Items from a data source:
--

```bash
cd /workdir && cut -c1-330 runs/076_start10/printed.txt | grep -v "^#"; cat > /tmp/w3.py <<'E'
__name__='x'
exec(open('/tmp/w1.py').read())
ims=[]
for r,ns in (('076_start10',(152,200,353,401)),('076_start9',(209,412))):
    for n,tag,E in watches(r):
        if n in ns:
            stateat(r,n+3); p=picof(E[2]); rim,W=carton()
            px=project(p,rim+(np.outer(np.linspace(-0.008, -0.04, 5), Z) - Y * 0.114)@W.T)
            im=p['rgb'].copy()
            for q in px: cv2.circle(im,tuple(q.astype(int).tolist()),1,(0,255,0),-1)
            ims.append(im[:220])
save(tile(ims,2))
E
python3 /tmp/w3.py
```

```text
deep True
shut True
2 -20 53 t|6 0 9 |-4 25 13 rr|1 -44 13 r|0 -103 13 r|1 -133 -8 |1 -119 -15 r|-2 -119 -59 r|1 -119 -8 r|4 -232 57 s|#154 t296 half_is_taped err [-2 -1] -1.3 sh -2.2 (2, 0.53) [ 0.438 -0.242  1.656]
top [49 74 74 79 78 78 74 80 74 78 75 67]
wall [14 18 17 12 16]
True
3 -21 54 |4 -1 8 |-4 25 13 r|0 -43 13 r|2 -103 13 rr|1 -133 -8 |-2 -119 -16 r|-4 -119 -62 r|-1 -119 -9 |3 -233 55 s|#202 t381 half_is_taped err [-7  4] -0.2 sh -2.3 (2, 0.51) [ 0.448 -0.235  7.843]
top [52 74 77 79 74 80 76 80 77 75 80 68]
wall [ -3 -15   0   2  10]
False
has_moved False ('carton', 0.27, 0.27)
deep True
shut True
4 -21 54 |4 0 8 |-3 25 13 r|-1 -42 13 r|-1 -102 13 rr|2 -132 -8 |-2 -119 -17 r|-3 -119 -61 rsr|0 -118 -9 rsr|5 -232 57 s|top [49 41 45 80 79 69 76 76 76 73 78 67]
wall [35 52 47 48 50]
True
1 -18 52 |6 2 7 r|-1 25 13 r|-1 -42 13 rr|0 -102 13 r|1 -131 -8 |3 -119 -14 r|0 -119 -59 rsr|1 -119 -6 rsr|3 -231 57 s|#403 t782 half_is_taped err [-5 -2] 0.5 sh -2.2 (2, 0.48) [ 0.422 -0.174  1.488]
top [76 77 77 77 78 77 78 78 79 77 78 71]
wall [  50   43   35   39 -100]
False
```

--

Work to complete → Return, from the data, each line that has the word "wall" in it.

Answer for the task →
wall [14 18 17 12 16]
wall [ -3 -15   0   2  10]
wall [35 52 47 48 50]
wall [  50   43   35   39 -100]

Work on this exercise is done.